Q&A: Harvard Psychologist Joshua Greene

We chat with this prominent psychologist about everything from gut reactions and bachelor parties.


Greene studies the science of moral decision making. Moral decisions photo via Shutterstock.

Joshua Greene spends most of his time thinking about moral dilemmas. A psychology professor at Harvard University, his research focuses on the science and psychology behind moral behavior. He studies the ways we make decisions, mostly considering the differences between our gut reactions, which rely largely on emotions, versus our more thought out decisions.

Sound complicated? It is, but he says that much of his research boils down to just one question: Is it okay to push someone in front of a speeding trolley in order to stop the trolley from killing five other people down the tracks?

“The more I thought about this question, the more I wondered about the psychology behind it and, more specifically, the tension between emotion and reason,” Green says, explaining why he became interested in the topic in the first place. What’s he up to now? We sat down with him to find out about his new book and his favorite Boston pass times.

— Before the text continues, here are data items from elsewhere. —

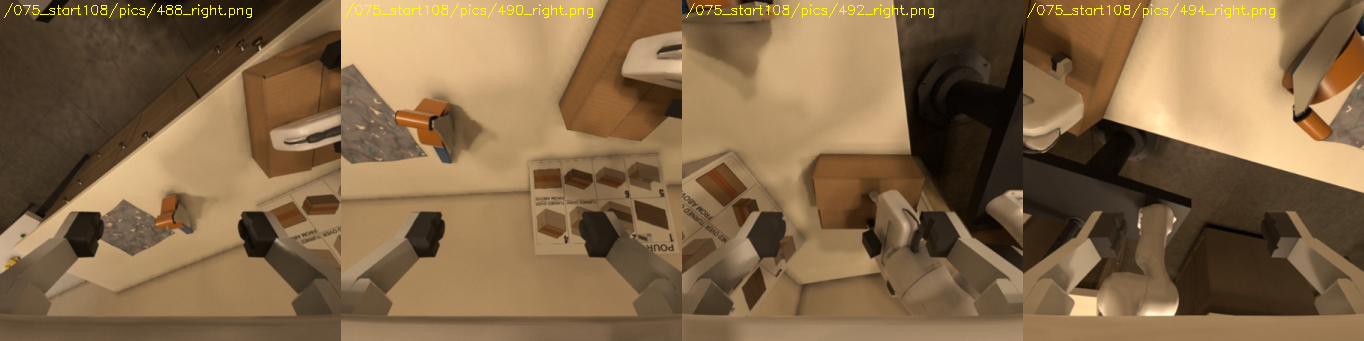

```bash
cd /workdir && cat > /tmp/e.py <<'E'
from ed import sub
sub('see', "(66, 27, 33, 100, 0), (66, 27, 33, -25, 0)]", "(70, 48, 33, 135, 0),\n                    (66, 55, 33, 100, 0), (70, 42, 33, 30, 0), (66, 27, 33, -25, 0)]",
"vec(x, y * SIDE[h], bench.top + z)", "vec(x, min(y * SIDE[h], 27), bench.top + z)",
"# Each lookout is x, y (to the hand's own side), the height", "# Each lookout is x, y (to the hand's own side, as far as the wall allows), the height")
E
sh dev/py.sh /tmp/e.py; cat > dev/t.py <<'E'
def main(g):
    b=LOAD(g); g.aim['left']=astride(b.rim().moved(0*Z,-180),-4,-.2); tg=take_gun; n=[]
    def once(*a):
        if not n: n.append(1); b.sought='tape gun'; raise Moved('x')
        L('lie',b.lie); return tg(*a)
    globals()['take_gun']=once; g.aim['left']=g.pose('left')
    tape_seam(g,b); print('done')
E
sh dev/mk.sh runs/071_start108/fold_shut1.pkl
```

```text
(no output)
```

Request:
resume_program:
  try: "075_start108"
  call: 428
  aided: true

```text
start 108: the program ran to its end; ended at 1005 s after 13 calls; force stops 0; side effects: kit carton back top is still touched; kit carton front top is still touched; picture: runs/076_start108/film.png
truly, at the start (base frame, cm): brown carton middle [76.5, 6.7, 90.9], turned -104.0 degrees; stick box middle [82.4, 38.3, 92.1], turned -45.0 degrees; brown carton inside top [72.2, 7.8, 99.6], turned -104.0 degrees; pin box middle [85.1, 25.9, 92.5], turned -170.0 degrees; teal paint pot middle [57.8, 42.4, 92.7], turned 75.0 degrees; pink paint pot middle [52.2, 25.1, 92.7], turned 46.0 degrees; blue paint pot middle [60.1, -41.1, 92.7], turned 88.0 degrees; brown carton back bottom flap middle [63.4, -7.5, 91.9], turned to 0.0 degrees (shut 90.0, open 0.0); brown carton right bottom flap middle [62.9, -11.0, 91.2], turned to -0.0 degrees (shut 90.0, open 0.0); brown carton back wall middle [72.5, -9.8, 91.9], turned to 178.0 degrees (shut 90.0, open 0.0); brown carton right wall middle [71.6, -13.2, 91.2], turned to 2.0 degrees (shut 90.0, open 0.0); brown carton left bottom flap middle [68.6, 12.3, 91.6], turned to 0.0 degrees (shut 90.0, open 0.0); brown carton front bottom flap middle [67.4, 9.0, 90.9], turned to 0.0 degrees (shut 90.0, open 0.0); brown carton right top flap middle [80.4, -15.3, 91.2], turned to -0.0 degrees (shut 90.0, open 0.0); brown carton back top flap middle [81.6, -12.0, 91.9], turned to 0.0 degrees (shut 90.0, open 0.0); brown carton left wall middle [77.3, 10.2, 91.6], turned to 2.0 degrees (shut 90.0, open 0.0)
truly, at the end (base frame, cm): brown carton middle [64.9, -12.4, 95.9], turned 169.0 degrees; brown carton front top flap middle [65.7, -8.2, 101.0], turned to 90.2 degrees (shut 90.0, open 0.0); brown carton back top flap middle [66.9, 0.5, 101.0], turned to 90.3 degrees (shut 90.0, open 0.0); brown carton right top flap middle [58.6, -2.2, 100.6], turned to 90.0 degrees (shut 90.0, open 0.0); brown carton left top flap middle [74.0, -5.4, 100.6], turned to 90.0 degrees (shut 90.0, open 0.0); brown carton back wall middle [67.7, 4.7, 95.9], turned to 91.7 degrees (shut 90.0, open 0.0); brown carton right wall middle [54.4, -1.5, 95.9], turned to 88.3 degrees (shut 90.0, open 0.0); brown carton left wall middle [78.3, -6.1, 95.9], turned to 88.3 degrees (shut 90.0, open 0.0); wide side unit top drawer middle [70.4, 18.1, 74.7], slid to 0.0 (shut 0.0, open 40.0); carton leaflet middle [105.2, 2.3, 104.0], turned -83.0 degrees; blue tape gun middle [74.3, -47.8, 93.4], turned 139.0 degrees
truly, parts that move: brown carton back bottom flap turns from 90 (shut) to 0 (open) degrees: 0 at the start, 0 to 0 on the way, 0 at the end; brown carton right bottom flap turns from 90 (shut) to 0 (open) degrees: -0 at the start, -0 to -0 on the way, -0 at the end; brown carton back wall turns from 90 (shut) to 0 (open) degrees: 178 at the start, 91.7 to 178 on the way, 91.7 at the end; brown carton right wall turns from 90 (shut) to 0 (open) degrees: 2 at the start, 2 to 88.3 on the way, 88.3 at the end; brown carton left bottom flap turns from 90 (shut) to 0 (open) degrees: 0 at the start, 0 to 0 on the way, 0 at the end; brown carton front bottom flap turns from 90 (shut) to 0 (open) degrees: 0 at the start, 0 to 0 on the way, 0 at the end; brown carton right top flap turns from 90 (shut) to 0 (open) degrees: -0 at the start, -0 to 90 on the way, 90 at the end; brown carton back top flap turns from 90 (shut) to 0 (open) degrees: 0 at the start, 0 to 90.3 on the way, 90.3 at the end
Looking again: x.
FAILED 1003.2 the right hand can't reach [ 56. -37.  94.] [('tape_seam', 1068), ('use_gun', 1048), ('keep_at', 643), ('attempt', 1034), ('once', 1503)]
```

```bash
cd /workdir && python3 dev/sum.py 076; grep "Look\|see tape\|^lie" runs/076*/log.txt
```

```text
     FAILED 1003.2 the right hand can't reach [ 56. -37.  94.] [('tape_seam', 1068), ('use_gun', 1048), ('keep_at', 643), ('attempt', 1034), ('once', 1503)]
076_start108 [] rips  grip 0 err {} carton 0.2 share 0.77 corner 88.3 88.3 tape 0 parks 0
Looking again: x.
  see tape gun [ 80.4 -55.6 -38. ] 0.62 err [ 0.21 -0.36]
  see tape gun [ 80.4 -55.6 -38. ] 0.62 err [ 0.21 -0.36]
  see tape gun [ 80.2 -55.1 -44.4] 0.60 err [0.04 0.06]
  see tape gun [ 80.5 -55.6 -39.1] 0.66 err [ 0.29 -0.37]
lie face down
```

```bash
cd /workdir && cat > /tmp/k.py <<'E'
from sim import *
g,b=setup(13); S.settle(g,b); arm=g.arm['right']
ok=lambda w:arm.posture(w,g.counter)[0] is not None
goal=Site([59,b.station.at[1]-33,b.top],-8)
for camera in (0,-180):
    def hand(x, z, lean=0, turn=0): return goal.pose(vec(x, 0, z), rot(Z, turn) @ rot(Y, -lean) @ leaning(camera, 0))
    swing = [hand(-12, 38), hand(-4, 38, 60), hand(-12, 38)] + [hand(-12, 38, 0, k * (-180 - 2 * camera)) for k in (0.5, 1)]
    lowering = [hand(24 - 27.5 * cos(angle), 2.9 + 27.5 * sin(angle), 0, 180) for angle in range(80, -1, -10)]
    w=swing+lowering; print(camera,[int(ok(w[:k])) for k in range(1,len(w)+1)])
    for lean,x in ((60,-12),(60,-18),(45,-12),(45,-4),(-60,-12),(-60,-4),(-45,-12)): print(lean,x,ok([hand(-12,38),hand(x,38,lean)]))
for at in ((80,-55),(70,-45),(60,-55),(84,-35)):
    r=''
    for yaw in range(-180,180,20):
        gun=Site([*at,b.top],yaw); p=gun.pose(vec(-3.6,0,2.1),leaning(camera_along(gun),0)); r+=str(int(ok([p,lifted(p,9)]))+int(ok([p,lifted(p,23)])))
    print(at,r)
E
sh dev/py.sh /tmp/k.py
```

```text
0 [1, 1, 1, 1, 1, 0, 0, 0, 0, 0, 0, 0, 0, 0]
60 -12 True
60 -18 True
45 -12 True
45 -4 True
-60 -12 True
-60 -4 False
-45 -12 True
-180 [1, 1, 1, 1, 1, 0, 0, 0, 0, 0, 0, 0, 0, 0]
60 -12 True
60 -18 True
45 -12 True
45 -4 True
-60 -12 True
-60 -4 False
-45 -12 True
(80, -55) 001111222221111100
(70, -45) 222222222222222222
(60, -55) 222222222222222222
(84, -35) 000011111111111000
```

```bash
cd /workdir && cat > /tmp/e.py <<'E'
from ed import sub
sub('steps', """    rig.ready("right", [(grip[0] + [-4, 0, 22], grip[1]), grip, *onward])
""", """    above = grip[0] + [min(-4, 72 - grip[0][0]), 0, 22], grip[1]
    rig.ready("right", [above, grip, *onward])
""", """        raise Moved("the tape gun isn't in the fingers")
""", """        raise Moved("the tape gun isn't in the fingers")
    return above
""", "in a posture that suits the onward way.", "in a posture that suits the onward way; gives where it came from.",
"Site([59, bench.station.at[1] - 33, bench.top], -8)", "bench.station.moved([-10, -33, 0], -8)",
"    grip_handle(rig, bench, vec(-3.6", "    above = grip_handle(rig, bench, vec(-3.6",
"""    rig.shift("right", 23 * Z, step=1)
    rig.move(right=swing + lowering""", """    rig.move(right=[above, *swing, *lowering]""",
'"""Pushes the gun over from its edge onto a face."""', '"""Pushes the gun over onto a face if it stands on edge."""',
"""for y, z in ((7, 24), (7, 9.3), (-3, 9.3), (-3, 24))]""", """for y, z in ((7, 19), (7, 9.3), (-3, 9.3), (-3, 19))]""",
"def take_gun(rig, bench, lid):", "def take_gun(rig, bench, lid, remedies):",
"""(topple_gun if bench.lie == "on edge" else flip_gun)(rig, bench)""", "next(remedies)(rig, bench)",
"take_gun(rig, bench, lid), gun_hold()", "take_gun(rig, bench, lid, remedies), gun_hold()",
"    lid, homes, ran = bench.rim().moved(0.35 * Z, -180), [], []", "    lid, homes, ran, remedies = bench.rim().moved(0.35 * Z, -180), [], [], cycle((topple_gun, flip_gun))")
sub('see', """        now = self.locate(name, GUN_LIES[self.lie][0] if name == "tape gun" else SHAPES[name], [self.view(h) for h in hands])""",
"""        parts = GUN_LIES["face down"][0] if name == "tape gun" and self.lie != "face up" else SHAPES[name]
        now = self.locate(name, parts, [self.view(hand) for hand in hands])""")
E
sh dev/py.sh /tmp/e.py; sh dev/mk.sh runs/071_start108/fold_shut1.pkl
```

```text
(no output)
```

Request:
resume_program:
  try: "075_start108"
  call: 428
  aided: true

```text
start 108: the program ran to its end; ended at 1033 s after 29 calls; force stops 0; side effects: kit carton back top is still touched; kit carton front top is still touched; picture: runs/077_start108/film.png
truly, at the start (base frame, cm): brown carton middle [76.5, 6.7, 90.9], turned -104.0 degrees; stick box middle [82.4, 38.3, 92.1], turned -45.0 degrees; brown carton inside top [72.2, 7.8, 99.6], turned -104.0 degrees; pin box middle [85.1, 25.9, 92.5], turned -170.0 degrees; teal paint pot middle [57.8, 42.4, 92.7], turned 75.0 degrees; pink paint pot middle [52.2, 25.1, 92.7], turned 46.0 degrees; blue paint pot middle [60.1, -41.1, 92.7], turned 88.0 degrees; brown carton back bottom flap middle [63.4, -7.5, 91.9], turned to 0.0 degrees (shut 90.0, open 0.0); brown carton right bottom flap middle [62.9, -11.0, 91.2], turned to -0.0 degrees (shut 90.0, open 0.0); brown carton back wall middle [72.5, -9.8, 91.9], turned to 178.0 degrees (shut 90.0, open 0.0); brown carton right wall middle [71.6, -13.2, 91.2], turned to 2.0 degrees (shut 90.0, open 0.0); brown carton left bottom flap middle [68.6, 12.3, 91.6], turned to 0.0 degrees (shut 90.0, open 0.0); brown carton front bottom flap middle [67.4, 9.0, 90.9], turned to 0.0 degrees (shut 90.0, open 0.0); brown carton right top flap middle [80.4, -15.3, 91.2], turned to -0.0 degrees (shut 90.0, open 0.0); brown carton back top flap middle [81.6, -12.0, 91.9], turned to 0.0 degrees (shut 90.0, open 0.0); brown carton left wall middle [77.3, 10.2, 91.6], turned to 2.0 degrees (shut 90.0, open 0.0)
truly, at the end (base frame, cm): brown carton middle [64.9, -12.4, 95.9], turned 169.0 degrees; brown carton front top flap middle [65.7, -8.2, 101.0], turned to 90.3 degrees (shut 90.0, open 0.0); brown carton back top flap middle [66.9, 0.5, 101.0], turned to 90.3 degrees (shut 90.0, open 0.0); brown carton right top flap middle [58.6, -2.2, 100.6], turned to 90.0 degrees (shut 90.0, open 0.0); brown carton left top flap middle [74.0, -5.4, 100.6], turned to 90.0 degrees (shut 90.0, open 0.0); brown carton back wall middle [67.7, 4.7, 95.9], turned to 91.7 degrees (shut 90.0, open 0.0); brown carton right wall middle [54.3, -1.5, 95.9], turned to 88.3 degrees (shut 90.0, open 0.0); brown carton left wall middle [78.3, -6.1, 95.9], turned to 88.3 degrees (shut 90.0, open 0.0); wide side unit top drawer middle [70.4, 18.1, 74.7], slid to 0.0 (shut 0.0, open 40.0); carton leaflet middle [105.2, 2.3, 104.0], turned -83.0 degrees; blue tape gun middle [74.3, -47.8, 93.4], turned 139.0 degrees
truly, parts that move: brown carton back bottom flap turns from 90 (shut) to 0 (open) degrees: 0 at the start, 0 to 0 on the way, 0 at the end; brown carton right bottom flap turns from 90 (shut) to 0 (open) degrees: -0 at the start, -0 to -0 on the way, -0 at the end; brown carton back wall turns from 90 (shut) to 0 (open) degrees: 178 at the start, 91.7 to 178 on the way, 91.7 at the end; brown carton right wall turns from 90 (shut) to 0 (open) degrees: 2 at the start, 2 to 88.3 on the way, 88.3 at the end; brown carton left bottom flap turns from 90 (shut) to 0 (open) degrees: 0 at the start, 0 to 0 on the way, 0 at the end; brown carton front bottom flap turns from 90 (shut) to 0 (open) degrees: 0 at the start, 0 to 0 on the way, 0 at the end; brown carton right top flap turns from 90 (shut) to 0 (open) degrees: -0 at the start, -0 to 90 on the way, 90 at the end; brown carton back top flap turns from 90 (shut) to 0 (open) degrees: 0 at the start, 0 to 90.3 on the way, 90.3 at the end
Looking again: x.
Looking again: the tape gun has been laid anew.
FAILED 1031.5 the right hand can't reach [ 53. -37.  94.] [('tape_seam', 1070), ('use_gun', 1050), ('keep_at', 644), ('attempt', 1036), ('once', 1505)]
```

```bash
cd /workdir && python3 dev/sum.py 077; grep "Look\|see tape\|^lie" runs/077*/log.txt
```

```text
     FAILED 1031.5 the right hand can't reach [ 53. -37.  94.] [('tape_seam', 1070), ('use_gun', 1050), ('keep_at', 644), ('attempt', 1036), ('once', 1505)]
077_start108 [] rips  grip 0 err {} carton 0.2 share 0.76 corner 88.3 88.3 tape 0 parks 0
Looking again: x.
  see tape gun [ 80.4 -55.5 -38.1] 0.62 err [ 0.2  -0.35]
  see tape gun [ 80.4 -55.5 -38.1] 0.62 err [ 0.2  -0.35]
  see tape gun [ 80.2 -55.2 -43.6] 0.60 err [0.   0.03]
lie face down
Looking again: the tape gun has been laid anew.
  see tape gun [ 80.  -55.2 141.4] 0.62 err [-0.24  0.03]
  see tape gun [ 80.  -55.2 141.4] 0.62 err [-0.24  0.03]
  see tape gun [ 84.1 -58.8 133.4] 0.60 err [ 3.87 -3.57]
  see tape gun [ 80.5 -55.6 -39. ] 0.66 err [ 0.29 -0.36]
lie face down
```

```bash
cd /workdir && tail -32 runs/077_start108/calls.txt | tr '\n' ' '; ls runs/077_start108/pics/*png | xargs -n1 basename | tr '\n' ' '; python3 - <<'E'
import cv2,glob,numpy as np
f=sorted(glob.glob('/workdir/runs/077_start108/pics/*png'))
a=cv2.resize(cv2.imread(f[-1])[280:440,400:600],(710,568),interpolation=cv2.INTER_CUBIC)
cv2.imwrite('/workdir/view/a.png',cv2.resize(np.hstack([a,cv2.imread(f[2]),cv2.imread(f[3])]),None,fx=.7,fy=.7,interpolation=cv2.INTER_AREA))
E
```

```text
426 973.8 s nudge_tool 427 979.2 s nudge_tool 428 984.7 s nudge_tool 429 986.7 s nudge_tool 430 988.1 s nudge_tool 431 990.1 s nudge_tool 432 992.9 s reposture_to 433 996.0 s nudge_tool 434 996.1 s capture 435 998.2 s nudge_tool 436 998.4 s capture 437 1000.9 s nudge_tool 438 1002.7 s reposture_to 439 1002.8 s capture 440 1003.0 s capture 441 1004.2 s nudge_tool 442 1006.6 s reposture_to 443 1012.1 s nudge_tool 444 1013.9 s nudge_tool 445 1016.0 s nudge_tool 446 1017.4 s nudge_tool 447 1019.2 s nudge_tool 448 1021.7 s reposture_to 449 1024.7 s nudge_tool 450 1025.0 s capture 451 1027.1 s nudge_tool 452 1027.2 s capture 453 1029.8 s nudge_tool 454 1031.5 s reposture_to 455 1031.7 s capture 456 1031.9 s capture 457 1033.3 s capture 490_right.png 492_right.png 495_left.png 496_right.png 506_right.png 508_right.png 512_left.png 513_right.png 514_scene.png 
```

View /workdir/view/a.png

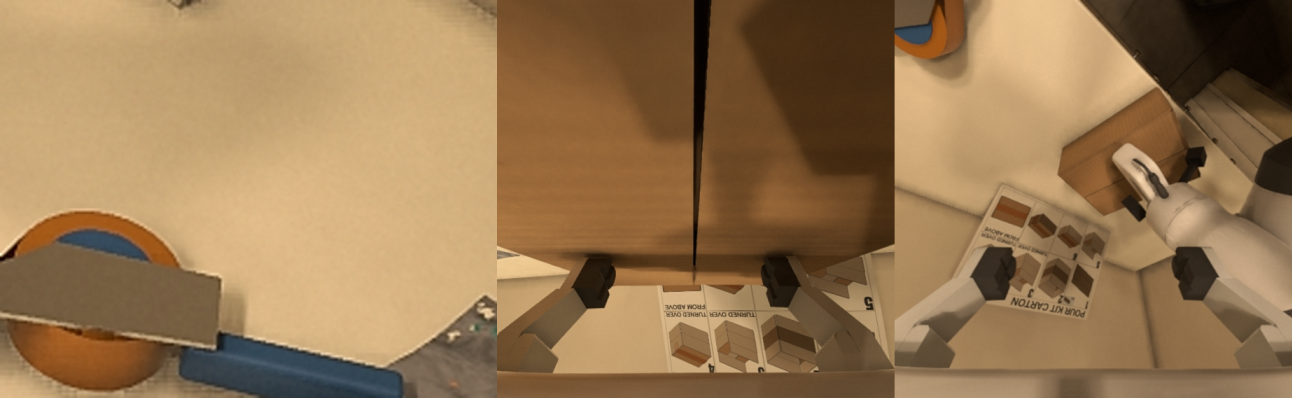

What are you up to these days?

I’m writing a book called “Moral Tribes: Emotion, Reason, and the Gap Between Us and Them”. It’s about understanding how moral thinking works and how it can work better, and how we can use a scientific understanding of ourselves to solve our problems, for political disagreements over things like gay marriage to global problems such as climate change. It will be out at the end of October. I’m also teaching and working on my own research. A lot of my work has to do with the tension between emotion and reason, between automatic gut reactions and more conscious, controlled thinking. My collaborators and I recently explored this tension in the context of religion and cooperation.

How did you initially become interested in the neuroscience of morality?

In high school, I was on the debate team, which introduced me to the foundational question of moral and political philosophy: How do you resolve the tension between the rights of the individual and the greater good?  This got me into philosophy, which introduced me to moral dilemmas. Then, as undergrad in 1995, I read a book by the neurologist Antonio Damasio, which described patients with emotion-related brain damage. Damasio said that they “know, but don’t feel”, and something clicked. I had the idea that the part of the brain that was damaged in these people played a critical role in our judgments about killing one to save five, like that question above and much more.

What implications does your research have on everyday life?

You can think of your brain as being like a camera with both automatic settings like portrait and landscape, as well as a manual mode. Your automatic settings are your emotional gut reactions. Your manual mode is your capacity for conscious reasoning. So, what’s better, automatic settings or manual mode? In photography, the answer is clear: Neither is absolutely better. Automatic settings are efficient, just point and shoot, but they aren’t very flexible. Manual mode is flexible, but not very efficient. They’re good for different things.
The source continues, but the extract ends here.